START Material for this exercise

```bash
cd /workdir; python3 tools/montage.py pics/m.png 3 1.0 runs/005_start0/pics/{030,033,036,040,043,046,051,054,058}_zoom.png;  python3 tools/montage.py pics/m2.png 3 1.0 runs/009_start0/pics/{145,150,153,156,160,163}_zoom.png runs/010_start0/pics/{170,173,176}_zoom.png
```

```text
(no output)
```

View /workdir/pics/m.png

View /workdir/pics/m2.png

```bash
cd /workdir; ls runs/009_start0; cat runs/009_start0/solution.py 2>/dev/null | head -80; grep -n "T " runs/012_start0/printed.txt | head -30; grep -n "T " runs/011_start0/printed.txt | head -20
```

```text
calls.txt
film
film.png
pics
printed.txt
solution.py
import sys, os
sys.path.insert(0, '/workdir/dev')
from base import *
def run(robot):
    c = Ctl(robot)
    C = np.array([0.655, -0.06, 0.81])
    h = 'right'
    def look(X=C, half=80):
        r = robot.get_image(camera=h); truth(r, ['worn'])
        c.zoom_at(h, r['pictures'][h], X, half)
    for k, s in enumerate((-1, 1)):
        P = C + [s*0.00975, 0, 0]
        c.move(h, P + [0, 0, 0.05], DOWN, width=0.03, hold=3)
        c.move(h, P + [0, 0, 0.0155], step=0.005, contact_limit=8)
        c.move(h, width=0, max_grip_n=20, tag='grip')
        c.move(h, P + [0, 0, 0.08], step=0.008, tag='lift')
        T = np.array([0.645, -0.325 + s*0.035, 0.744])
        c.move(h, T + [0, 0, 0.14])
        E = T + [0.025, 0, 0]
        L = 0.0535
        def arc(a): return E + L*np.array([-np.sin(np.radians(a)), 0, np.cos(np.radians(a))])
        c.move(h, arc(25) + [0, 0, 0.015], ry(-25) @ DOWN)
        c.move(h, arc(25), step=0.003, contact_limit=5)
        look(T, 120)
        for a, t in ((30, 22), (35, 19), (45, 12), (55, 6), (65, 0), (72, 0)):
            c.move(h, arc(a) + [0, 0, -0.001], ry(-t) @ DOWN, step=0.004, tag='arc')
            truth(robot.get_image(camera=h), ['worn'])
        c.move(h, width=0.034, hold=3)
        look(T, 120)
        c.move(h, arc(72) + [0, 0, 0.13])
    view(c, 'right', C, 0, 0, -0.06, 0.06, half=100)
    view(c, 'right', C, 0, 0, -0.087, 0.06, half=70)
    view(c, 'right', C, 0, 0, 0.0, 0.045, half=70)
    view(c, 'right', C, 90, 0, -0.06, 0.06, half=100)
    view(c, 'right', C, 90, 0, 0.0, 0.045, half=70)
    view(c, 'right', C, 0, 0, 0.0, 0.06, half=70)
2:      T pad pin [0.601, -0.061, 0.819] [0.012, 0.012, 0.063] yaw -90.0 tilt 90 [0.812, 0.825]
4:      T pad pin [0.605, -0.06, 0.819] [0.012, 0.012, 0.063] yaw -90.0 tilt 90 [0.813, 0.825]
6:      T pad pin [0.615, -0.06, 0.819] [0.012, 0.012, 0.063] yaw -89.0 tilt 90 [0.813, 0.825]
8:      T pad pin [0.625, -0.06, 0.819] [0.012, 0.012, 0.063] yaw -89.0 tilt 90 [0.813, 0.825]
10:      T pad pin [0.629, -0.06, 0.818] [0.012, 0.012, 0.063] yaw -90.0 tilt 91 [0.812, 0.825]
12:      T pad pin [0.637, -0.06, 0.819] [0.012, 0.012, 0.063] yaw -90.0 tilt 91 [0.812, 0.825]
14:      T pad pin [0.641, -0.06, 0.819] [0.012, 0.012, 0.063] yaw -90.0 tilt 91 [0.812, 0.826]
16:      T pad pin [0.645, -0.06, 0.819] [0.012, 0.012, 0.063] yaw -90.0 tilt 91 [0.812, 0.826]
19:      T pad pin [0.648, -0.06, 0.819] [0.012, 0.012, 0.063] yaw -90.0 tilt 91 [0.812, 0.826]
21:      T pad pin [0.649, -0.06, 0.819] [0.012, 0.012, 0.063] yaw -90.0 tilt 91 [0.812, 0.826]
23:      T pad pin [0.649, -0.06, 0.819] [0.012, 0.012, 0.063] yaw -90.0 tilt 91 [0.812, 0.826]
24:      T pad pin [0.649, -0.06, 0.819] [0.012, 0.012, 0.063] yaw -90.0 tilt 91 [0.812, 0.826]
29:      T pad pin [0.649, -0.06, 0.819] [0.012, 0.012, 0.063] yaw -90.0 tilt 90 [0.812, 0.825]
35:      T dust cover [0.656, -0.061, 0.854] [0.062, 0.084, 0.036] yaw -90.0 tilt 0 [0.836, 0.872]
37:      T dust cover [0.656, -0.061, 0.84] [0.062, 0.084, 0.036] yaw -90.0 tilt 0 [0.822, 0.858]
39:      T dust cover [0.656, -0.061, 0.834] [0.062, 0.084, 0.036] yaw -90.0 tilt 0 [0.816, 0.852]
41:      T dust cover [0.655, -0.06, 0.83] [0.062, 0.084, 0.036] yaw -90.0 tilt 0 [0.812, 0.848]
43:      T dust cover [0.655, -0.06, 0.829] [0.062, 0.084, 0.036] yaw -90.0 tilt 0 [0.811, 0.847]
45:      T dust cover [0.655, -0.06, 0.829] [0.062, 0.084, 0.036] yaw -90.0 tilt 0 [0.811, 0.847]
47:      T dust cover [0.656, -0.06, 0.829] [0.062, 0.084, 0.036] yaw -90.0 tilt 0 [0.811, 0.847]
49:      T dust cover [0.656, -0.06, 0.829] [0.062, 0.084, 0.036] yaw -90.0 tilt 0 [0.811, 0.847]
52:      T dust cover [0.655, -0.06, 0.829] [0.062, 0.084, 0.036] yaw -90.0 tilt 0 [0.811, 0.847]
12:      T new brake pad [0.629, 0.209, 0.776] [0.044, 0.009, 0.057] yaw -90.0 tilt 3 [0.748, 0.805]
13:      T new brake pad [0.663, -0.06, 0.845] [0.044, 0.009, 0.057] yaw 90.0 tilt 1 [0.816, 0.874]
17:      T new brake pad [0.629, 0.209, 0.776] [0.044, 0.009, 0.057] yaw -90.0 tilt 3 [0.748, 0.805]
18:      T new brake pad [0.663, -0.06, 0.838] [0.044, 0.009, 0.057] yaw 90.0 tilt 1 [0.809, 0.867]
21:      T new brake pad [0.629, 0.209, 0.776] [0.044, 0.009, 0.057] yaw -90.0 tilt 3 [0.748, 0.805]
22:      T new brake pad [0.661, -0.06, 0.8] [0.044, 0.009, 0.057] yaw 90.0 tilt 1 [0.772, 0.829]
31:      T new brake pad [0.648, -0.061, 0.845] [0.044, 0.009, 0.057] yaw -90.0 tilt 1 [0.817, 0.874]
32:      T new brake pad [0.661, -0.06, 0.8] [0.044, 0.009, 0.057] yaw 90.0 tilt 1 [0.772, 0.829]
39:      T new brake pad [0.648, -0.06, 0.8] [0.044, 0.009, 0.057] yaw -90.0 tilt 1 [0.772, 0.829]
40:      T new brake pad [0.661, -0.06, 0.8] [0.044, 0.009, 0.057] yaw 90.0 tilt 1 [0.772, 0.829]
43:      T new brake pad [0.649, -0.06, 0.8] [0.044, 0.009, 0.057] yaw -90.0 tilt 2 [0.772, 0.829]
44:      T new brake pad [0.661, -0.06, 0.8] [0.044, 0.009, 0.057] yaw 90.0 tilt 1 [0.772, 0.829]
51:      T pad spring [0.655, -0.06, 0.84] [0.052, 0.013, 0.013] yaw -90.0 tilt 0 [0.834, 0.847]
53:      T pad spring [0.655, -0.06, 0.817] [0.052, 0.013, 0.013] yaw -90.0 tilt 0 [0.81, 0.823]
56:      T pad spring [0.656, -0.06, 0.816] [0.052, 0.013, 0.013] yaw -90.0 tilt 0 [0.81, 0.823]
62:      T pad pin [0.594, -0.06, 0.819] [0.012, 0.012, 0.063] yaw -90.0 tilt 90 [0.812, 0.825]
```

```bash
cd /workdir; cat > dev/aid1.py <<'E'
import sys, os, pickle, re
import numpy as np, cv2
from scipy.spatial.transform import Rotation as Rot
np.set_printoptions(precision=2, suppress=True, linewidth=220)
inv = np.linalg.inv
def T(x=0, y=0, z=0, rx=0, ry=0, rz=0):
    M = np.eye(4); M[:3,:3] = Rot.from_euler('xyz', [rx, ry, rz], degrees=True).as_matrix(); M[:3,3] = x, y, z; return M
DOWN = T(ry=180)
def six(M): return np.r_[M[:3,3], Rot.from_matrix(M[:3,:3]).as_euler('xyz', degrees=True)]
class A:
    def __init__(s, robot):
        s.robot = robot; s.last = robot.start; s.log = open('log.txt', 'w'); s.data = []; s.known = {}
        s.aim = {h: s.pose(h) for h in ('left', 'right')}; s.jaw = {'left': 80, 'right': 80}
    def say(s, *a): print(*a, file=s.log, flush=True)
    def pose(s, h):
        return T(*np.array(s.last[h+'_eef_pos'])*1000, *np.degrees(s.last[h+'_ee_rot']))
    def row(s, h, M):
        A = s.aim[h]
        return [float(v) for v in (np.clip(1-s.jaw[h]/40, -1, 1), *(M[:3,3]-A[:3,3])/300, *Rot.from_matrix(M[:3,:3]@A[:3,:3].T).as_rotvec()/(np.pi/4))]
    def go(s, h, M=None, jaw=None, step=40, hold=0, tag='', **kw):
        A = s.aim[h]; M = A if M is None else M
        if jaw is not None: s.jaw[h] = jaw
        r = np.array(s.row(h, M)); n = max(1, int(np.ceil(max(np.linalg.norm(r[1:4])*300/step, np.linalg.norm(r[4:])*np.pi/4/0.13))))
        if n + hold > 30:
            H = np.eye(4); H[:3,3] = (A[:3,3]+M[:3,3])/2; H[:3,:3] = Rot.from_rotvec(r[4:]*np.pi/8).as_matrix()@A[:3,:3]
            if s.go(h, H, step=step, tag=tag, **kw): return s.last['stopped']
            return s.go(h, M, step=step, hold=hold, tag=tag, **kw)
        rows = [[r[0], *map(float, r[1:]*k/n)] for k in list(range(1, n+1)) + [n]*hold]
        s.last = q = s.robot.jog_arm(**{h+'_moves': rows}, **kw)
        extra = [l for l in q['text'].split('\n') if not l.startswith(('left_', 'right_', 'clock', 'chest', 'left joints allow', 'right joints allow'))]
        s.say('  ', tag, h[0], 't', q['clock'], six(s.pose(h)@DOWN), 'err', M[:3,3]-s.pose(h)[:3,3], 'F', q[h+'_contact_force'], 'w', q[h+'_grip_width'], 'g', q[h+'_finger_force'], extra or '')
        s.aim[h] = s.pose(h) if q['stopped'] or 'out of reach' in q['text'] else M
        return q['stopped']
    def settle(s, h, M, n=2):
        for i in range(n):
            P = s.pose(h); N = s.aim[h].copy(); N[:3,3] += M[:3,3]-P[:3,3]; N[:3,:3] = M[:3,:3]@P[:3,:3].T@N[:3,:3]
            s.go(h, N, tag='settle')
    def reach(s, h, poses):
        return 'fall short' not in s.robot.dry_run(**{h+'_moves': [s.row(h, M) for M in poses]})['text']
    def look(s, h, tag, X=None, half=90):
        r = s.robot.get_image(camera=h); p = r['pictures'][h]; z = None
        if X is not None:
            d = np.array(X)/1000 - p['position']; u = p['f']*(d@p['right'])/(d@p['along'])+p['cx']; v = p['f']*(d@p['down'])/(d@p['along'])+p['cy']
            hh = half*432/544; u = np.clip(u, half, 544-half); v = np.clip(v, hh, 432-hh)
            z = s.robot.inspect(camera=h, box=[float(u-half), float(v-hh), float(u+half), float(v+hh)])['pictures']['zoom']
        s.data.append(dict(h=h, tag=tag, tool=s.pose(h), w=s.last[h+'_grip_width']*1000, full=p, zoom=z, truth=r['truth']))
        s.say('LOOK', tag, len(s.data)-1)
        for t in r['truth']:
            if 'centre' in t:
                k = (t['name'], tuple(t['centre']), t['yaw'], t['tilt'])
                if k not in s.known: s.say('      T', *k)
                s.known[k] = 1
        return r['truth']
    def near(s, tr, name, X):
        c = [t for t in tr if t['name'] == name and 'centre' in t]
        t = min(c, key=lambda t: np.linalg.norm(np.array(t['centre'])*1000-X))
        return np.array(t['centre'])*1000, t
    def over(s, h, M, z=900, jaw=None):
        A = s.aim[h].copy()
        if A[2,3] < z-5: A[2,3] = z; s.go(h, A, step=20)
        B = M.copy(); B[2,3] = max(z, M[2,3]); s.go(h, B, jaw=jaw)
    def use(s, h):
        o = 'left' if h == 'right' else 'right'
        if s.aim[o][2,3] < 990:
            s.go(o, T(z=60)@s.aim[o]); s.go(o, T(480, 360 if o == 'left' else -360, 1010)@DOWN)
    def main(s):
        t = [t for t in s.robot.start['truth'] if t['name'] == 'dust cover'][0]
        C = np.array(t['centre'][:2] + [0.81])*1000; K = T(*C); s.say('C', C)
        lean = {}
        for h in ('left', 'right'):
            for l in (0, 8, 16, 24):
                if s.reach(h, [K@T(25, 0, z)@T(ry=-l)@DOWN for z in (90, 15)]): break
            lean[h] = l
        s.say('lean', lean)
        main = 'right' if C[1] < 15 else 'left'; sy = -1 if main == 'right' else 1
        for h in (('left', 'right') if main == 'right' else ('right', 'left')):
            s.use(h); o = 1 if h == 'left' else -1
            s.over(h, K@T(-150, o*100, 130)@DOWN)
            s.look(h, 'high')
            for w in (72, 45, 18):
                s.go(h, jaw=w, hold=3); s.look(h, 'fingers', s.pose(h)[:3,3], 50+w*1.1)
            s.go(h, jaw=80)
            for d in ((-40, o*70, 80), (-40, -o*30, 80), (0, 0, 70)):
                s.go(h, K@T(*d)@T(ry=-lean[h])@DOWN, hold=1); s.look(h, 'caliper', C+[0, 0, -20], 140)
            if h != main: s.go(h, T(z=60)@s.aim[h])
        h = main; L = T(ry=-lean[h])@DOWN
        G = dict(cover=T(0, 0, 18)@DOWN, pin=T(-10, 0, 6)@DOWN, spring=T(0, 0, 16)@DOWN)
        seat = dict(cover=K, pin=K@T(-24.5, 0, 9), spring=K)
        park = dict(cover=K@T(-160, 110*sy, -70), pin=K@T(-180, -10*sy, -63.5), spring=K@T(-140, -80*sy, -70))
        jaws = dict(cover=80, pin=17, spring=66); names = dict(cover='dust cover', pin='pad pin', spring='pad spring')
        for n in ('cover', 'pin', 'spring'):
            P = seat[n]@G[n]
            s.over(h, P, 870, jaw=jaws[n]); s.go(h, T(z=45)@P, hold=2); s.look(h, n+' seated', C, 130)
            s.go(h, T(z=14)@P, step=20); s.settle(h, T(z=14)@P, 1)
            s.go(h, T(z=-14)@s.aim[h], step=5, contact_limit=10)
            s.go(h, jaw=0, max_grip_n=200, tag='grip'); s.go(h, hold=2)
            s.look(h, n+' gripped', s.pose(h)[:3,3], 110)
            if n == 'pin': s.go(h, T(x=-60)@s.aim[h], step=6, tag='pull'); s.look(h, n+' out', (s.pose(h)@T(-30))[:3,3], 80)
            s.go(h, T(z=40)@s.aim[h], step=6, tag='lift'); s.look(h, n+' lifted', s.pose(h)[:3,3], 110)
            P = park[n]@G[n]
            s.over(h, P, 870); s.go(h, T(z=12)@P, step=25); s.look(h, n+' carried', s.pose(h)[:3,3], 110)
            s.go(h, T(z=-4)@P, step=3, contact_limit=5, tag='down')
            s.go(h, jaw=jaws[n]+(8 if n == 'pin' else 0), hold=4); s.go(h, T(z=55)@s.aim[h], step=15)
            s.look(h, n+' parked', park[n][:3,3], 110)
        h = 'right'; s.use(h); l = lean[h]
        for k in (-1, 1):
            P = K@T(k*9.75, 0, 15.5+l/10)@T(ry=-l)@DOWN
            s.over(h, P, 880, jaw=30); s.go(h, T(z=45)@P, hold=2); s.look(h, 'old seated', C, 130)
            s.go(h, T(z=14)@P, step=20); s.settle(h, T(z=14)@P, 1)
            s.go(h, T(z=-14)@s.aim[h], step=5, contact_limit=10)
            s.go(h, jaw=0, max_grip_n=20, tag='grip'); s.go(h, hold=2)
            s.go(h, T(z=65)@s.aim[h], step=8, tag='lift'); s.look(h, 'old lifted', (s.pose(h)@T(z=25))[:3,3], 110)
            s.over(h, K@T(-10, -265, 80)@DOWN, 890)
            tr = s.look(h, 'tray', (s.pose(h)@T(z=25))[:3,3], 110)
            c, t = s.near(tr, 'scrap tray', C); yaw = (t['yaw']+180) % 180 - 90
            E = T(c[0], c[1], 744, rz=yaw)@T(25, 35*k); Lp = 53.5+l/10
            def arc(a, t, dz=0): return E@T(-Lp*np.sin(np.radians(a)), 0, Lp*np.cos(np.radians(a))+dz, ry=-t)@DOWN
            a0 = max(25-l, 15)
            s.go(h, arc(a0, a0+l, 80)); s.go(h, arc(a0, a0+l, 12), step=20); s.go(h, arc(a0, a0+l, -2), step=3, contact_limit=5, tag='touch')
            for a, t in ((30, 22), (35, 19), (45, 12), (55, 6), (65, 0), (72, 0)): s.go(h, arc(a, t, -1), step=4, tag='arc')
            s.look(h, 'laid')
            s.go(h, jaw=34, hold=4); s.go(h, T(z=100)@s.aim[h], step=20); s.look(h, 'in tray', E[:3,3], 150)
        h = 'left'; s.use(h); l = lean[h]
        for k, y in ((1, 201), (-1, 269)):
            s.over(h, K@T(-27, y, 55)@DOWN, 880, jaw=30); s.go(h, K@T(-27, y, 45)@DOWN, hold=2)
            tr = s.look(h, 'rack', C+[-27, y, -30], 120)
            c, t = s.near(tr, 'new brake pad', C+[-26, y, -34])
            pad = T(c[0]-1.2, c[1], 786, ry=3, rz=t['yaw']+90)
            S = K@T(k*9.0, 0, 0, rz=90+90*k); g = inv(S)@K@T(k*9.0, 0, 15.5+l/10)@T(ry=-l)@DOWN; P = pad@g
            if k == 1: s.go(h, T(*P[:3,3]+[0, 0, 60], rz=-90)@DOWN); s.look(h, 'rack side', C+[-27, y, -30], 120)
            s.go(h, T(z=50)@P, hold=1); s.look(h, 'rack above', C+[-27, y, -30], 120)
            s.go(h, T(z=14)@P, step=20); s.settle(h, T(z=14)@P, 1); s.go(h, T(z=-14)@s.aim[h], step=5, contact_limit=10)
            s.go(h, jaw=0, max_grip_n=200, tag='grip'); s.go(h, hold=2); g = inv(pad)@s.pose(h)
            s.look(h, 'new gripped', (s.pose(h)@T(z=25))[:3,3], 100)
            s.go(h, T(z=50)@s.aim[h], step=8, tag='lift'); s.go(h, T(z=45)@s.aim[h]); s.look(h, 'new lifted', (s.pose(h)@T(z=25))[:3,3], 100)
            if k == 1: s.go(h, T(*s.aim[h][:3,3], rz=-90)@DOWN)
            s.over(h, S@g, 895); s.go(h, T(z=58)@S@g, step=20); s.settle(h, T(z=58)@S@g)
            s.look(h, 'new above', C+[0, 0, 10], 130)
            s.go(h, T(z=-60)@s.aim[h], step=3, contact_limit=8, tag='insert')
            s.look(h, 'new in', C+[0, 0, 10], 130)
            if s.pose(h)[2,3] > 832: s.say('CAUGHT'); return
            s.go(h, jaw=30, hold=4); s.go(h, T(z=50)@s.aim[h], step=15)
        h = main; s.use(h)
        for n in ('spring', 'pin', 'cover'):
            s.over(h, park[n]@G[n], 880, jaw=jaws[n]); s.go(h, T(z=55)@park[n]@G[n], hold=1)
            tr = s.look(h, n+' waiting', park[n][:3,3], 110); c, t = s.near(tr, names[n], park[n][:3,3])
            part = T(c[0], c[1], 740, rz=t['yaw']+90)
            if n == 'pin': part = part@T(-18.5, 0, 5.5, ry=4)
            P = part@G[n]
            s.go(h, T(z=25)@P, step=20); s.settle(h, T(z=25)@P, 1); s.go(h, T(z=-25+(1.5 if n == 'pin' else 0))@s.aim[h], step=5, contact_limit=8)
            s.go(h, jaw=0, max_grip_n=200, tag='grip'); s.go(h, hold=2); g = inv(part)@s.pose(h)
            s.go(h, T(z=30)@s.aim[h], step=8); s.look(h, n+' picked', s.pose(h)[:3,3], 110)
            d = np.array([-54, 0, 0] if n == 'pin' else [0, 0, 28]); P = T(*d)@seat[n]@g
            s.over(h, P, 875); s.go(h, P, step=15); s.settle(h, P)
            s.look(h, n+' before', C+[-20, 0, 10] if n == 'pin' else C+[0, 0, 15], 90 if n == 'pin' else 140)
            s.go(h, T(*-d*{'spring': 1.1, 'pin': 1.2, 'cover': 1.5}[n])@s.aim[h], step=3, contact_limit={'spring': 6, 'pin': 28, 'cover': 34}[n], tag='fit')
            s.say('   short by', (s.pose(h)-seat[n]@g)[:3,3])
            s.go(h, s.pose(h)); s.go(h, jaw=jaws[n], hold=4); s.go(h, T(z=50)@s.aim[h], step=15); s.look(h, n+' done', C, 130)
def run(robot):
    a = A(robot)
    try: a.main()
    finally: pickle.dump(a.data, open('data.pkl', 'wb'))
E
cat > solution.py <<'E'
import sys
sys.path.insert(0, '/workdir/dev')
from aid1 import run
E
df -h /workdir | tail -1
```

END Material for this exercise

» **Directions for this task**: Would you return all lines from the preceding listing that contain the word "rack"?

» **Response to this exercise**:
            tr = s.look(h, 'rack', C+[-27, y, -30], 120)
            if k == 1: s.go(h, T(*P[:3,3]+[0, 0, 60], rz=-90)@DOWN); s.look(h, 'rack side', C+[-27, y, -30], 120)
            s.go(h, T(z=50)@P, hold=1); s.look(h, 'rack above', C+[-27, y, -30], 120)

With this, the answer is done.